Nazi-VergangenheitAlice Weidels Grossvater war Mitglied bei NSDAP und SS
Der Jurist Hans Weidel hatte eine einflussreiche Karriere im NS-Staat und war während des Zweiten Weltkriegs Militärrichter in Warschau. Die AfD-Chefin sagt, sie habe keinen Kontakt zu ihrem Opa gehabt.

Recherchen der «Welt am Sonntag» zeigen, dass Hans Weidel, der Grossvater der AfD-Fraktions- und Parteichefin Alice Weidel, ein einflussreicher Mann in der Nazi-Diktatur war.

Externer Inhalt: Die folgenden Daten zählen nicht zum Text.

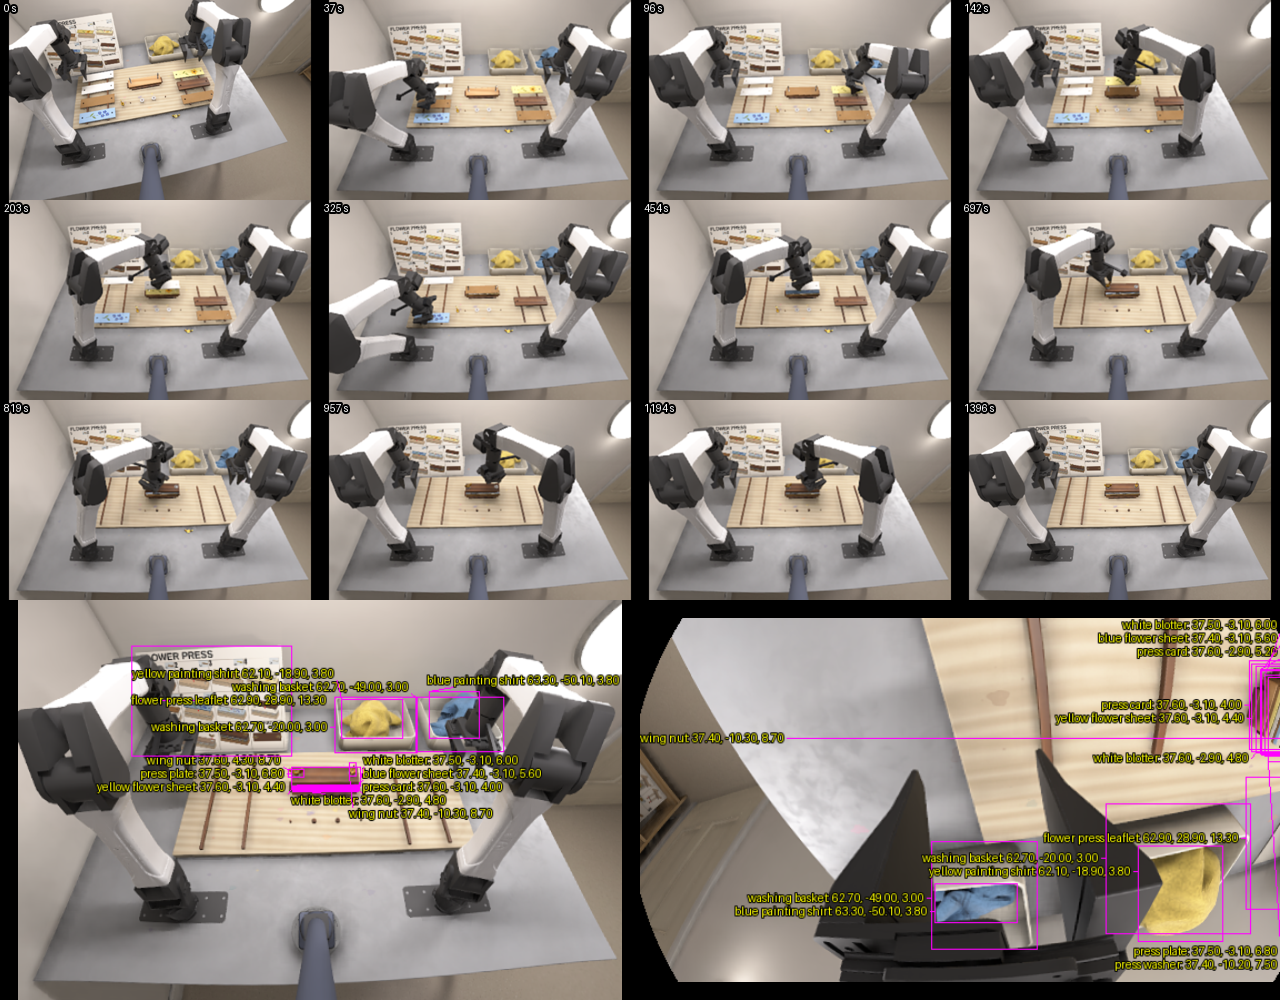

Hans Weidel (1903–1985) nahm in der Stadt Leobschütz (heute das polnische Głubczyce) entscheidende Positionen ein. 1923 trat er der Nationalsozialistischen Deutschen Arbeiterpartei (NSDAP) bei und wurde kurz nach der Machtergreifung 1933 Stadtverordneter sowie Fraktionsführer. Zudem war er ab 1933 Mitglied der Schutzstaffel (SS) und Kreisgruppenführer im Nationalsozialistischen Rechtswahrerbund, einer Organisation, die die vermeintlichen «völkischen Lebensgesetze» verteidigte.
Die AfD-Chefin Alice Weidel will von der Nazi-Karriere ihres Grossvaters nichts gewusst haben, sagte sie der «Welt». Ihr sei die Rolle des Grossvaters in der NS-Zeit unbekannt. «Aufgrund familiärer Dissonanzen» habe es weder Kontakt gegeben, «noch war er Gesprächsthema in der Familie», erklärte sie gegenüber der «Welt».
Die Zeitung hatte Dokumente des Bundesarchivs und des polnischen Staatsarchivs ausgewertet und die NS-Vergangenheit ihres Grossvaters aufgedeckt. Zu Beginn des Zweiten Weltkriegs wurde Weidel eingezogen und avancierte rasch zum Offizier. Ab Juli 1941 diente er als Heeresrichter in Warschau und wurde für seine Leistungen von Vorgesetzten gelobt. 1944 erhielt er den Rang eines Oberstabsrichters. Dokumente zeigen, dass seine Ernennung durch das Führerhauptquartier – also durch Adolf Hitler selbst – genehmigt wurde.
Zehntausende von Todesurteilen
Hans Weidel war Teil eines Systems, das während der NS-Zeit zahlreiche Todesurteile verhängte. Historikerin Claudia Bade stellte fest, dass die militärischen Gerichte unter Hitlers Befehl über 50’000 Todesurteile ausgesprochen und mehr als 20’000 vollstreckt hatten, was die zivilen Gerichte bei weitem übertraf.

Nach dem Krieg wurde Weidel mehrfach wegen seiner Rolle während der NS-Diktatur untersucht. Die ersten Ermittlungen im Jahr 1948 wurden aufgrund unvollständiger Dokumente eingestellt. Weitere Versuche der Strafverfolgung durch nordrhein-westfälische und Hamburger Behörden in den späten 1970er-Jahren blieben ohne Ergebnis.